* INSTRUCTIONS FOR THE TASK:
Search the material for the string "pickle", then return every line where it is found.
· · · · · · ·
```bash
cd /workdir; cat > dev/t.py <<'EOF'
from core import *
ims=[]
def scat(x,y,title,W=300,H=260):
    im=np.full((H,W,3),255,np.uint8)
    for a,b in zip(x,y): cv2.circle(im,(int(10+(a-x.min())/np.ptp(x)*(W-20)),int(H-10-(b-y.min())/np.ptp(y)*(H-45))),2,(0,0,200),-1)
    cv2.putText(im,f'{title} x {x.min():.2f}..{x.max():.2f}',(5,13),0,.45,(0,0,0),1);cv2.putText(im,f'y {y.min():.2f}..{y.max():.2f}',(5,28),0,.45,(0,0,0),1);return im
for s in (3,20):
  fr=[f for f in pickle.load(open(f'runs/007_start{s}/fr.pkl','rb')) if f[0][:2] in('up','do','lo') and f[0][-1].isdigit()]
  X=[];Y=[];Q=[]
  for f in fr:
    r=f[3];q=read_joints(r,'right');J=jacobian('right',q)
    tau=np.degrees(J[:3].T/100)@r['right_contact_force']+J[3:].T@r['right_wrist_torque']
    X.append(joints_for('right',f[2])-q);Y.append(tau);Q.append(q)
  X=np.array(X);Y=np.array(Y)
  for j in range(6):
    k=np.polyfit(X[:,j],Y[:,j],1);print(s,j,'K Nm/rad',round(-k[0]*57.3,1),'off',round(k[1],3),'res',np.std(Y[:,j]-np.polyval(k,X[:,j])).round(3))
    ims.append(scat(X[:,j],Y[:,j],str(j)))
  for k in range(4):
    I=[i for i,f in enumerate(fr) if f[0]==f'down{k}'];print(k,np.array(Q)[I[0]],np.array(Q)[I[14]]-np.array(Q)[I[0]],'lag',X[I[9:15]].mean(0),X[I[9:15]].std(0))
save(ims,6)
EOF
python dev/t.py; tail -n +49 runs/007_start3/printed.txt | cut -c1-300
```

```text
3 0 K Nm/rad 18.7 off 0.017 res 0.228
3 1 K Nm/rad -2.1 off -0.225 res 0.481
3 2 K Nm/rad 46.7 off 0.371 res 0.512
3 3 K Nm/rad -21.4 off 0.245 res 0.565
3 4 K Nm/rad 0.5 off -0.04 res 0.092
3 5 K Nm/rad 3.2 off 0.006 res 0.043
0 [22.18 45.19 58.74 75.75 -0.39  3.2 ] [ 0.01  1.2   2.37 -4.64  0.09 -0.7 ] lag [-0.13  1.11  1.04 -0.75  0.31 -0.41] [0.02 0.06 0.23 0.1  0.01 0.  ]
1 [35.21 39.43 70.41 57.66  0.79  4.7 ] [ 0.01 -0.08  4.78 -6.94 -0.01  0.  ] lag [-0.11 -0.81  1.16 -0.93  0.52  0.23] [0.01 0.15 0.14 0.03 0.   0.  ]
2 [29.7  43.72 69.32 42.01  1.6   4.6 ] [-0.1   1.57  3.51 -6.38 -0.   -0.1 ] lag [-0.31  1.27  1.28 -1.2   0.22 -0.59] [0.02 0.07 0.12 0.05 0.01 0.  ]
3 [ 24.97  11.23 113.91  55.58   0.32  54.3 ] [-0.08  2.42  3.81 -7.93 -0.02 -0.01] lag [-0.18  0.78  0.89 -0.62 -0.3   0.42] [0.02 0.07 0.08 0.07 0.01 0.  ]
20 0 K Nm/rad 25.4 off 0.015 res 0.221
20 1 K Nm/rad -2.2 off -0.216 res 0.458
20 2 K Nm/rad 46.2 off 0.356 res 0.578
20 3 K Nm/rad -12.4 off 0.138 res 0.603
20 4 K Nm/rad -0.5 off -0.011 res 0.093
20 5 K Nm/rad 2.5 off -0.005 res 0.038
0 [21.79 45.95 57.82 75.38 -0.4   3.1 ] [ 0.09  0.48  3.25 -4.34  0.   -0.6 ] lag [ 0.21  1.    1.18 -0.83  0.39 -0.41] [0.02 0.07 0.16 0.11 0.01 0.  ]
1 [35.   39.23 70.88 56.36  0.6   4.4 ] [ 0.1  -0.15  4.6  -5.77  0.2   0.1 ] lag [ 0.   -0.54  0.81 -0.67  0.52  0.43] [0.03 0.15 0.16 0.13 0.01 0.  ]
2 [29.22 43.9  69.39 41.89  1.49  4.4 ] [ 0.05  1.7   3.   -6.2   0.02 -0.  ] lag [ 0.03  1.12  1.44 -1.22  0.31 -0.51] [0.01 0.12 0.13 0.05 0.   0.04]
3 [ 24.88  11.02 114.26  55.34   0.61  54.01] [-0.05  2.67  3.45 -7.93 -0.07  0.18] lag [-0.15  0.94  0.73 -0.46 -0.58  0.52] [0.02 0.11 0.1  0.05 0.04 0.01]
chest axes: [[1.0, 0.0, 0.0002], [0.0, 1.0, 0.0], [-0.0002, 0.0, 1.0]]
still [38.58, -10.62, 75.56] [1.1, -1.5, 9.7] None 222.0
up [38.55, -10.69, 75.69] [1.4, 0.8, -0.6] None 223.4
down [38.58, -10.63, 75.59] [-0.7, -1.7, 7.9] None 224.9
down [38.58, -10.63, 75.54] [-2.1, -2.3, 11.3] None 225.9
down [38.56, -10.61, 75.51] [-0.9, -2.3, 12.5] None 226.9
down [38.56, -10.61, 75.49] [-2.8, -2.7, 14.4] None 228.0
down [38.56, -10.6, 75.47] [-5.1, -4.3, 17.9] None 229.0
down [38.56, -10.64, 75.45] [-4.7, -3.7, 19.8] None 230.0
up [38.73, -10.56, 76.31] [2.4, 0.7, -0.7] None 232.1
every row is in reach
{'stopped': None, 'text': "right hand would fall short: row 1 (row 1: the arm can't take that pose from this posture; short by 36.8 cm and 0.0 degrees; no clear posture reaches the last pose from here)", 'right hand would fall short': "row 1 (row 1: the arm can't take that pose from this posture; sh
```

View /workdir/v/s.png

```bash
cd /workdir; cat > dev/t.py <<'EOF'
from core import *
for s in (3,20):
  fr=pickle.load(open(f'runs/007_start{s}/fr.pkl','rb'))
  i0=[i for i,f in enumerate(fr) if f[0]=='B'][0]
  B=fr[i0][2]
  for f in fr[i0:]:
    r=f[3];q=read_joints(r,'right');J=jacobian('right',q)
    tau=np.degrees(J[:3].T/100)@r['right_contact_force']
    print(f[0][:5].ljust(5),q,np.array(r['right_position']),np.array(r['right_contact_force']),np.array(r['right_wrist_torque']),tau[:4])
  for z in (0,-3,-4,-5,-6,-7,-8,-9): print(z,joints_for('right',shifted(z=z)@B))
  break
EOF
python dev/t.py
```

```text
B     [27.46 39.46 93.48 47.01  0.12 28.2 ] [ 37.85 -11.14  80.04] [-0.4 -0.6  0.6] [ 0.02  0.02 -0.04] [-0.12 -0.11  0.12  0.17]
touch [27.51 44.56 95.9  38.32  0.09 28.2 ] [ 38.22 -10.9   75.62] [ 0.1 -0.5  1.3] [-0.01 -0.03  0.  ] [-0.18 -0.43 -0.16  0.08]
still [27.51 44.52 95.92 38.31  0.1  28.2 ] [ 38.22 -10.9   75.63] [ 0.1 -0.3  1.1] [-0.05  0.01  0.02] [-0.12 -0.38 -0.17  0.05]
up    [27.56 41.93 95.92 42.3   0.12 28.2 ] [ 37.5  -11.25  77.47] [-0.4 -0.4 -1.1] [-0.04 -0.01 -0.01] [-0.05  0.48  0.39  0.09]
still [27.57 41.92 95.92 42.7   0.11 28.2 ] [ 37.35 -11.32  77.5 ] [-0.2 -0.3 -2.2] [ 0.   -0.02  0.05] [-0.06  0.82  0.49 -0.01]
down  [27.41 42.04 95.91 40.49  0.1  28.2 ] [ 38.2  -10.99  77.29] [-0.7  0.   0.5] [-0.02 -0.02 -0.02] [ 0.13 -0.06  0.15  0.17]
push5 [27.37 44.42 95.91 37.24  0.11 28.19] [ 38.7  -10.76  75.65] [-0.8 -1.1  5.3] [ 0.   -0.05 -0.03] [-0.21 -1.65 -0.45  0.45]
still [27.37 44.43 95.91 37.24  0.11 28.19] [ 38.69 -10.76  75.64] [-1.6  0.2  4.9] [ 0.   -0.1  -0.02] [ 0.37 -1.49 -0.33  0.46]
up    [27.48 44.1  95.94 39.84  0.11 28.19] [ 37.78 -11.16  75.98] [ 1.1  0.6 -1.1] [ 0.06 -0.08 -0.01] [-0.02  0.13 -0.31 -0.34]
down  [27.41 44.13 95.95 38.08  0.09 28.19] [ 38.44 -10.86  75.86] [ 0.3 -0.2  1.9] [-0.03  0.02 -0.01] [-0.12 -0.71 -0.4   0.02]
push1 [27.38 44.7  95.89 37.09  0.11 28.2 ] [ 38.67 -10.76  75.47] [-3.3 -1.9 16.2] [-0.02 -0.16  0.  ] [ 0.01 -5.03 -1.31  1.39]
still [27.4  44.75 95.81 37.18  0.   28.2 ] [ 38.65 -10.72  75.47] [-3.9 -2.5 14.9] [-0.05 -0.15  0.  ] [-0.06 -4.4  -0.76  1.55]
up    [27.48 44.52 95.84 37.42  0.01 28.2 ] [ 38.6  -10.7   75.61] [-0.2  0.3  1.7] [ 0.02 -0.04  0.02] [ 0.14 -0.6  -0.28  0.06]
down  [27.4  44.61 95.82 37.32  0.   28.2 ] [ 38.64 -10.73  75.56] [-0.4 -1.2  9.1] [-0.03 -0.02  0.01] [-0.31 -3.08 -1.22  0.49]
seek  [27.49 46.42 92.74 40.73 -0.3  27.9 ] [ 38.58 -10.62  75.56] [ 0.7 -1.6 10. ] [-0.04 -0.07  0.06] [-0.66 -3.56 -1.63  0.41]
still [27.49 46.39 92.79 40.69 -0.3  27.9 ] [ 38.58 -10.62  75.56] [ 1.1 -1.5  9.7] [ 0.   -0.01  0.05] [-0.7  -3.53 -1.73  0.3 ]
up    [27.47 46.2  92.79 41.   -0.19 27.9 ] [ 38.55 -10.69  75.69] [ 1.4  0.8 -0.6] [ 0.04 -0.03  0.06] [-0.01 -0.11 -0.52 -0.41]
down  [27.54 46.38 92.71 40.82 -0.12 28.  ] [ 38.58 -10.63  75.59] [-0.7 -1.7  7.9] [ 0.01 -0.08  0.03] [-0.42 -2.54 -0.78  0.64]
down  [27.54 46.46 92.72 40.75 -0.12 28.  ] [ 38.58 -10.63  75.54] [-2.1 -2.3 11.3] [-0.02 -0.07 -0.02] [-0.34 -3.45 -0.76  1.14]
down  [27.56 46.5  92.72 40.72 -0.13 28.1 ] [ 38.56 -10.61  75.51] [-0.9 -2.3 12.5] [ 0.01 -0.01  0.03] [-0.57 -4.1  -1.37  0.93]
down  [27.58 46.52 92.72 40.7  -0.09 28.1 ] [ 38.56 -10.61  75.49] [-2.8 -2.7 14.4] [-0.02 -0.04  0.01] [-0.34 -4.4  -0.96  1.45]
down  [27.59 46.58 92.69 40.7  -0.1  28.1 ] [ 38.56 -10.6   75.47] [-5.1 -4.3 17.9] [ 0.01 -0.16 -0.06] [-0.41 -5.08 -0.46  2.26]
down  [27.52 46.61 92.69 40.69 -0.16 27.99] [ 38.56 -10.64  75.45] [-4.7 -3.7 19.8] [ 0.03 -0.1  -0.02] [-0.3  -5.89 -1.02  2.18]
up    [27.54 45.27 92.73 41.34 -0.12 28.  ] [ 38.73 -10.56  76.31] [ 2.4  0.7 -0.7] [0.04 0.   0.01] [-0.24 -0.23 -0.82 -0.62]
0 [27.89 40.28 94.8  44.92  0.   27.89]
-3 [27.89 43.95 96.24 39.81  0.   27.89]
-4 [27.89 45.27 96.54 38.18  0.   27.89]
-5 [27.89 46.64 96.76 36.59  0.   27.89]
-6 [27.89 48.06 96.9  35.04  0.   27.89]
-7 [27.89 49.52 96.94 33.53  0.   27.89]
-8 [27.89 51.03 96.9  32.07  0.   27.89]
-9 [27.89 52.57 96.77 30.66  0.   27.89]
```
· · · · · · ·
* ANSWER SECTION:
  fr=[f for f in pickle.load(open(f'runs/007_start{s}/fr.pkl','rb')) if f[0][:2] in('up','do','lo') and f[0][-1].isdigit()]
  fr=pickle.load(open(f'runs/007_start{s}/fr.pkl','rb'))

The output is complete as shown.